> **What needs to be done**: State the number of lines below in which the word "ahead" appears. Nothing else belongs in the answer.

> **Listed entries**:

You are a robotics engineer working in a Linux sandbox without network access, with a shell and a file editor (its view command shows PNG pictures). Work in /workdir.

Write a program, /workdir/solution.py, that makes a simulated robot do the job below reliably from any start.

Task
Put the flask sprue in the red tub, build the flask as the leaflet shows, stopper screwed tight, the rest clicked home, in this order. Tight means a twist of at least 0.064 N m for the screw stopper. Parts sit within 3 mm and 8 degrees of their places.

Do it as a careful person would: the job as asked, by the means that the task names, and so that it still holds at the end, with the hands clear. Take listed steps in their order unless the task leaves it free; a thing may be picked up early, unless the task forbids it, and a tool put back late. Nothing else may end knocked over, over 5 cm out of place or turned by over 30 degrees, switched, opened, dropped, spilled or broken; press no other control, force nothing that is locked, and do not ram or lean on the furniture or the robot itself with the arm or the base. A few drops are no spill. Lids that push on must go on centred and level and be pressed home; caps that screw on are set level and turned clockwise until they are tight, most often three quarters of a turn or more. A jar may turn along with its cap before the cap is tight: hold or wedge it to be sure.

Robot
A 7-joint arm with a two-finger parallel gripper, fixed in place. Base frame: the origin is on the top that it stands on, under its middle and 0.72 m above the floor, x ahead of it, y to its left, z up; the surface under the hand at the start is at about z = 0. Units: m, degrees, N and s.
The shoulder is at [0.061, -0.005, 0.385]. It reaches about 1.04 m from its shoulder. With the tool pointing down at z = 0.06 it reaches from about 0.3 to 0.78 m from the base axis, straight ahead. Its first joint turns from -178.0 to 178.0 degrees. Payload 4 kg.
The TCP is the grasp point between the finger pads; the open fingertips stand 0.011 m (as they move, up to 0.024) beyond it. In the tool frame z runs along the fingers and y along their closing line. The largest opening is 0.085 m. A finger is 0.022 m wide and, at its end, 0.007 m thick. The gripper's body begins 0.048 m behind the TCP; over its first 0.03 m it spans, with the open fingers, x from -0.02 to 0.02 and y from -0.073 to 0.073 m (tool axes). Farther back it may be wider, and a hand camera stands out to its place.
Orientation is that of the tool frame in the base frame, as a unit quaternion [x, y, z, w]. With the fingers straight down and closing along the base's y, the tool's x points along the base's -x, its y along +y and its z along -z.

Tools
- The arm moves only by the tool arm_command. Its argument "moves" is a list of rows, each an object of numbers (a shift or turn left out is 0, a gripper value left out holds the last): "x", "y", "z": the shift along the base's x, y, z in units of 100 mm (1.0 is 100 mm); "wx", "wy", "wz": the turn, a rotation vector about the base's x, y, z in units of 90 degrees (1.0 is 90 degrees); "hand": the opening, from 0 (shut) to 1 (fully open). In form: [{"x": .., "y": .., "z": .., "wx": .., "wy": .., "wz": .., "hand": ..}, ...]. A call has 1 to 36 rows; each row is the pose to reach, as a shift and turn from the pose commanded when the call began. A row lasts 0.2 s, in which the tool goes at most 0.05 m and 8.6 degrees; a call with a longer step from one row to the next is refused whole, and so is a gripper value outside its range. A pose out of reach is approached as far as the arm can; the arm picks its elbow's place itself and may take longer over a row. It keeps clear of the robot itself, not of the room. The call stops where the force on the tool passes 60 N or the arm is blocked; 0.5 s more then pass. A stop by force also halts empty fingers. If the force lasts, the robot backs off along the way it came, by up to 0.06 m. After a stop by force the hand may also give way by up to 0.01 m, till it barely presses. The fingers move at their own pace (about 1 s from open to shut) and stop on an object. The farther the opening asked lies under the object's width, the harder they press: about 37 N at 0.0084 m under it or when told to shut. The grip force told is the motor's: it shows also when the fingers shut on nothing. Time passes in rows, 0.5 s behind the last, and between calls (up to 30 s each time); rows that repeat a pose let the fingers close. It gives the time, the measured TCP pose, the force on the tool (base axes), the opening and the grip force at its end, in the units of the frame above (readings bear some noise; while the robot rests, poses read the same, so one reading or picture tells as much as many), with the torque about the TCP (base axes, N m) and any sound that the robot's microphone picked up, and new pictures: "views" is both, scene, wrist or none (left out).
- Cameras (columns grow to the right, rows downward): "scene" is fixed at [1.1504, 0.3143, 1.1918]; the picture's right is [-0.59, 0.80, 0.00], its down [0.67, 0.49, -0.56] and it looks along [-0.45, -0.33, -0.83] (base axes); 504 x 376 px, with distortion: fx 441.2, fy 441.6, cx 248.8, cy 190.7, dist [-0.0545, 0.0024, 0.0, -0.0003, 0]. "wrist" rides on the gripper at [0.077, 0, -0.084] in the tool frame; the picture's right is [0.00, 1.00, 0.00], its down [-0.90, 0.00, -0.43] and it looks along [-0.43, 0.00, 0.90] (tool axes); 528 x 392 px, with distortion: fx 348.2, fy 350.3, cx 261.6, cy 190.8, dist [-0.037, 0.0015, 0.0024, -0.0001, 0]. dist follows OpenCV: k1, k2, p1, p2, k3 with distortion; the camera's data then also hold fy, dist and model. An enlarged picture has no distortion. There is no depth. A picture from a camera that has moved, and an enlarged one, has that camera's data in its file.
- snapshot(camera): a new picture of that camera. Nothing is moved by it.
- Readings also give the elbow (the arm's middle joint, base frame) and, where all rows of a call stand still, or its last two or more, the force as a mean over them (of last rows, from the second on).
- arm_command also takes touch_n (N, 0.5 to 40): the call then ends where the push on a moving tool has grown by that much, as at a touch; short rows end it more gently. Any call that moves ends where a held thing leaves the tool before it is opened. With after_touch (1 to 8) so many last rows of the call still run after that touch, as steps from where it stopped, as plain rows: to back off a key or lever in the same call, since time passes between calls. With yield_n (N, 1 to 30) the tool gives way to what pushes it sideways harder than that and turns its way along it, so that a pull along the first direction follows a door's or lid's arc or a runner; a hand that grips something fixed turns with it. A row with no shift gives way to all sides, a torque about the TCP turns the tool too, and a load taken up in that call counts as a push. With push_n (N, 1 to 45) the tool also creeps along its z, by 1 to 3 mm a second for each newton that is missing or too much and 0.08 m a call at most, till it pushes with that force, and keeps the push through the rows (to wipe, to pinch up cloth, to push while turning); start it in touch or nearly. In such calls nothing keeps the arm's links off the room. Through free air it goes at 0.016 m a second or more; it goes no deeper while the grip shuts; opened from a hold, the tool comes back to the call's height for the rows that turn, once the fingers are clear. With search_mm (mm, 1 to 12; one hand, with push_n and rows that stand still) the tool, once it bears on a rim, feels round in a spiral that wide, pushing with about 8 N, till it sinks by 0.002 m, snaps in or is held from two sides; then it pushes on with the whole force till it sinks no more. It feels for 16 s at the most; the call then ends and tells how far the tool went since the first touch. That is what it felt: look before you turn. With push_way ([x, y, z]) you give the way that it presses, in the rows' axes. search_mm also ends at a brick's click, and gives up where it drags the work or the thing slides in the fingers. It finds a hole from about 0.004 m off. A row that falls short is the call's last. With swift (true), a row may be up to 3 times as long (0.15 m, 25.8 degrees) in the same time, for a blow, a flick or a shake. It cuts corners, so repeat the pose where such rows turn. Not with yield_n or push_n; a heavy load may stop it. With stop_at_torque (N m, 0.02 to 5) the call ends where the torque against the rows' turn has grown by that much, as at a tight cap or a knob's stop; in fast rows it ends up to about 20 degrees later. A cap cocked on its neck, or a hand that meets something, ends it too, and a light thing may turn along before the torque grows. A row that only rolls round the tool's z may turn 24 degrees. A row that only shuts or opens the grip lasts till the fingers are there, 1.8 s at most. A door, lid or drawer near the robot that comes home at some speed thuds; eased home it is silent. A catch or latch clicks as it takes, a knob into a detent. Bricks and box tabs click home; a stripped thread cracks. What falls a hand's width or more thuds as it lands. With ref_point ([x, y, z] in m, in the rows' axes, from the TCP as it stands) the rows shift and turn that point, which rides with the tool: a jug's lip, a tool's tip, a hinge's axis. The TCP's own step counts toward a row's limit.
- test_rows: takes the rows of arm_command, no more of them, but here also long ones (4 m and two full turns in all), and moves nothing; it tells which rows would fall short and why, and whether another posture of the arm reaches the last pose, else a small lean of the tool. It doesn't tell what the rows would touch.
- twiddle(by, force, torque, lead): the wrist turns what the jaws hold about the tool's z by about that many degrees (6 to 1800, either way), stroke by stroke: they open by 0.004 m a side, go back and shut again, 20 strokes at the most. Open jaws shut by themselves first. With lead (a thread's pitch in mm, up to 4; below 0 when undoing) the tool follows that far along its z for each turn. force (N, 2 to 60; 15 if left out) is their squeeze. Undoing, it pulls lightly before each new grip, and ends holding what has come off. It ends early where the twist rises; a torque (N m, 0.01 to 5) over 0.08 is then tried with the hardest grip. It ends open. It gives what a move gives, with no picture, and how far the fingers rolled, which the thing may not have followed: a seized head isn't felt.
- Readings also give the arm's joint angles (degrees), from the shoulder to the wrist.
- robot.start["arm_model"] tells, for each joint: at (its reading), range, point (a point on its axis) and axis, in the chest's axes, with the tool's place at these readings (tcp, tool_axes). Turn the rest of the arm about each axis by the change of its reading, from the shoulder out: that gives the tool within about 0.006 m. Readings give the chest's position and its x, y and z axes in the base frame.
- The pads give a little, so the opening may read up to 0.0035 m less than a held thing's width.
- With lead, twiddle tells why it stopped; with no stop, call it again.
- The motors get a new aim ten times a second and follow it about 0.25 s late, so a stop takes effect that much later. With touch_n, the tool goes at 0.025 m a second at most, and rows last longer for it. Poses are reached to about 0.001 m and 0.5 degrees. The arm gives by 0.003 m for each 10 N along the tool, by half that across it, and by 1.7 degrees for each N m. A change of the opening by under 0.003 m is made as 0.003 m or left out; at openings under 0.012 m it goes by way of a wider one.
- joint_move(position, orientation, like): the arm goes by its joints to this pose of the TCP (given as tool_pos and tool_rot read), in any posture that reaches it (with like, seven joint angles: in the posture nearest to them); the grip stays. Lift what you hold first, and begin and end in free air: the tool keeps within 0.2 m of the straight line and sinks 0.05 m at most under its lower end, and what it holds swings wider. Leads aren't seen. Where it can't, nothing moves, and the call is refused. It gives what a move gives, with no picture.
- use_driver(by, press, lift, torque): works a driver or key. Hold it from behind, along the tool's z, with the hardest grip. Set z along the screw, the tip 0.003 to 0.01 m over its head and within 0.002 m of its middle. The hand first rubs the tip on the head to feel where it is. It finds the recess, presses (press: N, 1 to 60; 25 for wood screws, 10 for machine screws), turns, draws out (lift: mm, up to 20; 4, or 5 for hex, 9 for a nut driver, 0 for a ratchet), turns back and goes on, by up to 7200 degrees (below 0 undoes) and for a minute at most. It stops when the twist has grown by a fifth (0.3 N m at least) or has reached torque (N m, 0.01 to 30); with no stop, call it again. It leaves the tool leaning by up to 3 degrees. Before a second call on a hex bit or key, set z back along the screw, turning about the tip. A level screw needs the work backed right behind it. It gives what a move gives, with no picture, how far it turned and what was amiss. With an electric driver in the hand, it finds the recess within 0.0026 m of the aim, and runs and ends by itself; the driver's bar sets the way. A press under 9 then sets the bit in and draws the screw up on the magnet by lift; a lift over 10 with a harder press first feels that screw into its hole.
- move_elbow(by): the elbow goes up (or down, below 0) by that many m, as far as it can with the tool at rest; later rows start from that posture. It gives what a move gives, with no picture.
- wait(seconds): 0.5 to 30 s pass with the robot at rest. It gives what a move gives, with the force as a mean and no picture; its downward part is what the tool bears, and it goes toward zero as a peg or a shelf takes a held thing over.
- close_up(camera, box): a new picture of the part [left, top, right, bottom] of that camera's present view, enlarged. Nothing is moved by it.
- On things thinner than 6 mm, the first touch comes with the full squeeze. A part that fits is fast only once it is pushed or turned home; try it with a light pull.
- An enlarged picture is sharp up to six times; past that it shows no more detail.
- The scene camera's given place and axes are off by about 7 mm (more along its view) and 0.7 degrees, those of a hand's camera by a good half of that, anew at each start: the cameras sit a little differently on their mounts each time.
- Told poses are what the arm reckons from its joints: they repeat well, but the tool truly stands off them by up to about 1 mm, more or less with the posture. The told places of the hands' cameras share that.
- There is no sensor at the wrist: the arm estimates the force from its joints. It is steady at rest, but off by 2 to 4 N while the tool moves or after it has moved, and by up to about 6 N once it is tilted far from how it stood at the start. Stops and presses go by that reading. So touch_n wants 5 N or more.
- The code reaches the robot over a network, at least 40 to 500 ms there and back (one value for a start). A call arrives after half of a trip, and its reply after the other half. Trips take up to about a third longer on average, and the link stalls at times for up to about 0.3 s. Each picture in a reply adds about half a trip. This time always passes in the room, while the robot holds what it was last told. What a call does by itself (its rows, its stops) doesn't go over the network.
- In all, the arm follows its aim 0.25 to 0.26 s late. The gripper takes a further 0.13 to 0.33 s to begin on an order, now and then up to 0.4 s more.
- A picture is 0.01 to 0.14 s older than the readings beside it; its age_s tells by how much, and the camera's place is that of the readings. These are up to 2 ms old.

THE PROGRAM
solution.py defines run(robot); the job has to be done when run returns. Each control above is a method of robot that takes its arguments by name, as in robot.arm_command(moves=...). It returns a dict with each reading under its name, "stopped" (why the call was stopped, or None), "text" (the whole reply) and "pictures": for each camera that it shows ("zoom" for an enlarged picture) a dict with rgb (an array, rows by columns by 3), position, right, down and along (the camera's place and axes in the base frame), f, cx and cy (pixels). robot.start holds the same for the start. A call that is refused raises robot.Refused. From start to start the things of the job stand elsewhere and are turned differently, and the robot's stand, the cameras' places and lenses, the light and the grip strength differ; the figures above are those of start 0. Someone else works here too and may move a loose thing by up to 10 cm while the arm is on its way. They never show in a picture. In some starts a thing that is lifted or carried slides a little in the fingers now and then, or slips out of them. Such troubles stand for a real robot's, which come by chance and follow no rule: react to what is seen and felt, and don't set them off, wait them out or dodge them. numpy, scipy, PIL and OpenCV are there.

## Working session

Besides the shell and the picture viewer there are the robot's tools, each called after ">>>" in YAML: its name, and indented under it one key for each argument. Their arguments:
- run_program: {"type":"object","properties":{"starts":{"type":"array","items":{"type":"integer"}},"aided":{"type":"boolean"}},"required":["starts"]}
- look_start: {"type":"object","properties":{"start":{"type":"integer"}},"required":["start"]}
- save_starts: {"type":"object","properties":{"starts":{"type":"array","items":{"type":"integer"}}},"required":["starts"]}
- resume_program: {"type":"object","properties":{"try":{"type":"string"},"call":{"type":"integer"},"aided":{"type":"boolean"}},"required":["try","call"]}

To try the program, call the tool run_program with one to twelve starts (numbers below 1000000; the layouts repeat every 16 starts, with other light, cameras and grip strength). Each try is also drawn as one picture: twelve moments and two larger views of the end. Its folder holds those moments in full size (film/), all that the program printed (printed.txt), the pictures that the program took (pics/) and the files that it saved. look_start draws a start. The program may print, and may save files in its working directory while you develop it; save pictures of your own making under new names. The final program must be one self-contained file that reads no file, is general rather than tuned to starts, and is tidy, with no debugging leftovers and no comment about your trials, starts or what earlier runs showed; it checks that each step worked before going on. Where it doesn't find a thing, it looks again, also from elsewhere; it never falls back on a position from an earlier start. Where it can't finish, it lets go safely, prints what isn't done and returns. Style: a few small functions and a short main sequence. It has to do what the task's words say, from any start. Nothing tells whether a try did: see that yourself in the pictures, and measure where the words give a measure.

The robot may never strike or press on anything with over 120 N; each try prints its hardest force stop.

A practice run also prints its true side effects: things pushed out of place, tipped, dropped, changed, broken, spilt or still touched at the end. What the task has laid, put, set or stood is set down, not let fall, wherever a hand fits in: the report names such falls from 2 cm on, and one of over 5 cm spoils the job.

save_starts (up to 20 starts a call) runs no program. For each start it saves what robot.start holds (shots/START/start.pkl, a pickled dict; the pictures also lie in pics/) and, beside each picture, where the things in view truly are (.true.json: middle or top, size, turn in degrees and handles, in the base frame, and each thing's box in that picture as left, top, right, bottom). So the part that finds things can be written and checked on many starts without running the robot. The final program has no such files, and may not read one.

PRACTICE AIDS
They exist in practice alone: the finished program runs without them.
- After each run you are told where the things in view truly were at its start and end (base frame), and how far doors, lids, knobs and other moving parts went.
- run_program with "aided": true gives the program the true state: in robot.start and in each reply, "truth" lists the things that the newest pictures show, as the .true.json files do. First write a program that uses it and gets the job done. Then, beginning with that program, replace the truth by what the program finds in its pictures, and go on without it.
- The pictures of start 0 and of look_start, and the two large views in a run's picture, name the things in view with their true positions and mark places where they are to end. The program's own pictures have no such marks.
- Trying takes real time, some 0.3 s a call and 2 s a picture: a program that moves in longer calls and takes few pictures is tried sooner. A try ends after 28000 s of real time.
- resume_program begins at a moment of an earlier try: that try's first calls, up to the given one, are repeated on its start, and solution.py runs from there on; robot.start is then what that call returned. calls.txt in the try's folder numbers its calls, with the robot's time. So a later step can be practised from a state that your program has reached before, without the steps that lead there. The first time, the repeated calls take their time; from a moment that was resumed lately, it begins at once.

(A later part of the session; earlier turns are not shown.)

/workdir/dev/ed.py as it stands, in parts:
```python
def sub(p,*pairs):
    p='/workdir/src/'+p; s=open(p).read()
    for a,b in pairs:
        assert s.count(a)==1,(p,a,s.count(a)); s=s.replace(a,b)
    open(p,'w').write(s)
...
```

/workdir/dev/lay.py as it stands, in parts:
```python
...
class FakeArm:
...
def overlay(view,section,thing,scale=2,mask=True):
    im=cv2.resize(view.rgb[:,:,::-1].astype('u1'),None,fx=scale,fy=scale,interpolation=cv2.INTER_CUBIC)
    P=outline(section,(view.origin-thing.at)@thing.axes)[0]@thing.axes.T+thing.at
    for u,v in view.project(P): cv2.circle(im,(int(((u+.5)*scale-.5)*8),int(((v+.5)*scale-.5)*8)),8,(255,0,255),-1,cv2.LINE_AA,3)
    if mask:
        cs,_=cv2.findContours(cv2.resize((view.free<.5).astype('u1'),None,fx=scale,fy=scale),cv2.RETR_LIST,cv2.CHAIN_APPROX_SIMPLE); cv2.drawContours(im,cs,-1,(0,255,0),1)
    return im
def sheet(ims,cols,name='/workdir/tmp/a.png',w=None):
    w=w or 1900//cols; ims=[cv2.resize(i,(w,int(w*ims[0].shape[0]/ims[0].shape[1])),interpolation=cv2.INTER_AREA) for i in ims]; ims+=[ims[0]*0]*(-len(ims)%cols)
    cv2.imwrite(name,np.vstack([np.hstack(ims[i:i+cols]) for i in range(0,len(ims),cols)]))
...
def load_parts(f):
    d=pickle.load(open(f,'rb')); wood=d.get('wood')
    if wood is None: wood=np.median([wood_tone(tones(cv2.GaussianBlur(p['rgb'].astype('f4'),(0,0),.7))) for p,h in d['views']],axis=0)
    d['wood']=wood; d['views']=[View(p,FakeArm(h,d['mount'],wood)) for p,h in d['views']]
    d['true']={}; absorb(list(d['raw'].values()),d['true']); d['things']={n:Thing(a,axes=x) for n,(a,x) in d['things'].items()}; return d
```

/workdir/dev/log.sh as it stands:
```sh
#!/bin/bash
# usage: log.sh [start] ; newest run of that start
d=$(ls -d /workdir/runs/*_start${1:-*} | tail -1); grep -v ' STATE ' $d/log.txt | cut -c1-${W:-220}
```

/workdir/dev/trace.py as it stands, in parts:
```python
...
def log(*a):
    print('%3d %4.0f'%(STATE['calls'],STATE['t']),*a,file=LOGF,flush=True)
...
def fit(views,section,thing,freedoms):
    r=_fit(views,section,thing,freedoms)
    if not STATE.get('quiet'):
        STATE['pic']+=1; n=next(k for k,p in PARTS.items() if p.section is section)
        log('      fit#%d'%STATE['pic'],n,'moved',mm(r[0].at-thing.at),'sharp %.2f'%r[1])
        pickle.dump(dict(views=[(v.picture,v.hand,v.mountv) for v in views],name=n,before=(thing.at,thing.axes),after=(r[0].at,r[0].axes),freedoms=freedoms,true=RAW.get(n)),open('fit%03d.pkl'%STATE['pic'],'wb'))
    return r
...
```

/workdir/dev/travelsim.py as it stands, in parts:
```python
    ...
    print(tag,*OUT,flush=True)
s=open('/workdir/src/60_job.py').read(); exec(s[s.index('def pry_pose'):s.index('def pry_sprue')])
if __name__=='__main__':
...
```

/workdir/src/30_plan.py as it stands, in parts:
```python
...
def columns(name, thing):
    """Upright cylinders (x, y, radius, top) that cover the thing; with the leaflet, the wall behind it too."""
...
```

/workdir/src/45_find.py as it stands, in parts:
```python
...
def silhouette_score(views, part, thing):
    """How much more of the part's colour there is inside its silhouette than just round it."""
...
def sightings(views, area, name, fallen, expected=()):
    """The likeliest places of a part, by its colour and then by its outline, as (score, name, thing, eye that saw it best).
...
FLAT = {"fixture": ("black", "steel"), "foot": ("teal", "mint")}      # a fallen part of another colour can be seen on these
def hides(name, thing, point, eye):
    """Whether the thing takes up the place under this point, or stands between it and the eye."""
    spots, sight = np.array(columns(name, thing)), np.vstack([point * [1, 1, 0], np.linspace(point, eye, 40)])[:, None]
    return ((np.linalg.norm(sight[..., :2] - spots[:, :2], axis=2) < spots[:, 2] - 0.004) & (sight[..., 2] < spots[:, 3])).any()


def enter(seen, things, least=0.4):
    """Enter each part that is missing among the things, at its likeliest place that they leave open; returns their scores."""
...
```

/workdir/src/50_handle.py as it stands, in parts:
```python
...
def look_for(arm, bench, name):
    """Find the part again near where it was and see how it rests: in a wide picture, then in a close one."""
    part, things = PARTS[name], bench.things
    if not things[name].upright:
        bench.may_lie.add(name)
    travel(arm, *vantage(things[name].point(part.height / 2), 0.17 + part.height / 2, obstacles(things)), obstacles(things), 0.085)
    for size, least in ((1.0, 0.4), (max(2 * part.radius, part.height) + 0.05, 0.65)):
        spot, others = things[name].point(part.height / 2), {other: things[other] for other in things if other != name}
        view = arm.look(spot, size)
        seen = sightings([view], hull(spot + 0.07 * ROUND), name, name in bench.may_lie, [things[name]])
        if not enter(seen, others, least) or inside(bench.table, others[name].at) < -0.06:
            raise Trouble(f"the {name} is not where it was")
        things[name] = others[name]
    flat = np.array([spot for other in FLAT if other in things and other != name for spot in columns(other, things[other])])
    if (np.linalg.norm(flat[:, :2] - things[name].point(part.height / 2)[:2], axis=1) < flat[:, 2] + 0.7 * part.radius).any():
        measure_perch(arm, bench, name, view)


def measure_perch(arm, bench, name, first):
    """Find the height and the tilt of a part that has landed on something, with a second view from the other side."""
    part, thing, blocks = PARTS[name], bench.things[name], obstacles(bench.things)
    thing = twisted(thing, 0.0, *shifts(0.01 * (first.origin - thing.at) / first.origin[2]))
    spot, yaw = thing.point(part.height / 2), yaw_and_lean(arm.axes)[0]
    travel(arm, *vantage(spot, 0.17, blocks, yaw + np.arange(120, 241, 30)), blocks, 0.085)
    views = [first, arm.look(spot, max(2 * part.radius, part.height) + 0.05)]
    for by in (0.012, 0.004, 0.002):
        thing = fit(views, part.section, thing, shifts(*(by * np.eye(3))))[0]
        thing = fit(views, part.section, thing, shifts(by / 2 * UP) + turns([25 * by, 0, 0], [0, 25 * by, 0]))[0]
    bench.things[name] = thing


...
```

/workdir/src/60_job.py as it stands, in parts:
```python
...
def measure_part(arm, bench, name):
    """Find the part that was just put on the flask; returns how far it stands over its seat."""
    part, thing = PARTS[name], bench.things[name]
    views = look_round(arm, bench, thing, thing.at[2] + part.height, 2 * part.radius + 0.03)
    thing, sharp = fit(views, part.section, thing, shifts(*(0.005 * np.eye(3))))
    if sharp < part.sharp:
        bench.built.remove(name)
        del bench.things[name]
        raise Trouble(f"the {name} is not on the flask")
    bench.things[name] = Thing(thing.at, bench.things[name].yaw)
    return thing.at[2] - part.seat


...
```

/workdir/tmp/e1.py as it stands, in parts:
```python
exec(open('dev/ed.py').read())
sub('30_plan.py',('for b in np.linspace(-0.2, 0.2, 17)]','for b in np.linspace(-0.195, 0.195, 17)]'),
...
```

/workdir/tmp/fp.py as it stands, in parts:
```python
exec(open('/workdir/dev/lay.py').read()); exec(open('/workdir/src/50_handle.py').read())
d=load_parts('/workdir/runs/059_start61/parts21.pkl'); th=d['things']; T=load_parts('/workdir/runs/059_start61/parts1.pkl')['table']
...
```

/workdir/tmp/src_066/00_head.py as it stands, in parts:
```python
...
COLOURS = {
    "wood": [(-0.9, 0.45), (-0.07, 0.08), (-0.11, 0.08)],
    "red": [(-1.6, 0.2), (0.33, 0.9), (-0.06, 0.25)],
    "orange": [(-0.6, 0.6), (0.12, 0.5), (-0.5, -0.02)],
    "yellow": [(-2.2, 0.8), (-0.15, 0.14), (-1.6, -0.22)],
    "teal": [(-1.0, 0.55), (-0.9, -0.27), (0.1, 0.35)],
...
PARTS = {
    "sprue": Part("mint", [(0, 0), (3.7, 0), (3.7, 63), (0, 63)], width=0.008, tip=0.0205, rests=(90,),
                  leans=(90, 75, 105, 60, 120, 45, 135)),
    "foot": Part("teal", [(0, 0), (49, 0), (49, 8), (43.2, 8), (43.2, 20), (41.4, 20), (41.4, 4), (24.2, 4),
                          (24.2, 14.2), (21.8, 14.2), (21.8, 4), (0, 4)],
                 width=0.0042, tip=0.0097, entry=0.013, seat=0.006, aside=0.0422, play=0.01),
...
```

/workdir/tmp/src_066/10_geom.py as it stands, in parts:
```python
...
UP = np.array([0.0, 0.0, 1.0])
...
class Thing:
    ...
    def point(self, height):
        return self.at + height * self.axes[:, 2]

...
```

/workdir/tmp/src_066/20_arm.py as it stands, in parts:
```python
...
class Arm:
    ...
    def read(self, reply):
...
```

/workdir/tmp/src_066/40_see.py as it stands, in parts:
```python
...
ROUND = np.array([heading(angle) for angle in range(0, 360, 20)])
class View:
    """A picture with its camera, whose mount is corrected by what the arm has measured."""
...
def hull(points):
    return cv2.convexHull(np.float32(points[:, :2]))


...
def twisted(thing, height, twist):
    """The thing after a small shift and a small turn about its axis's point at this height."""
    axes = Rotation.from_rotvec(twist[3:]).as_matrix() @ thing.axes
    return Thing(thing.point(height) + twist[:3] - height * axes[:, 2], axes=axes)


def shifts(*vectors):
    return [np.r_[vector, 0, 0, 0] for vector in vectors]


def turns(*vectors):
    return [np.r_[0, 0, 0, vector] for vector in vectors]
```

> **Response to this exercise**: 2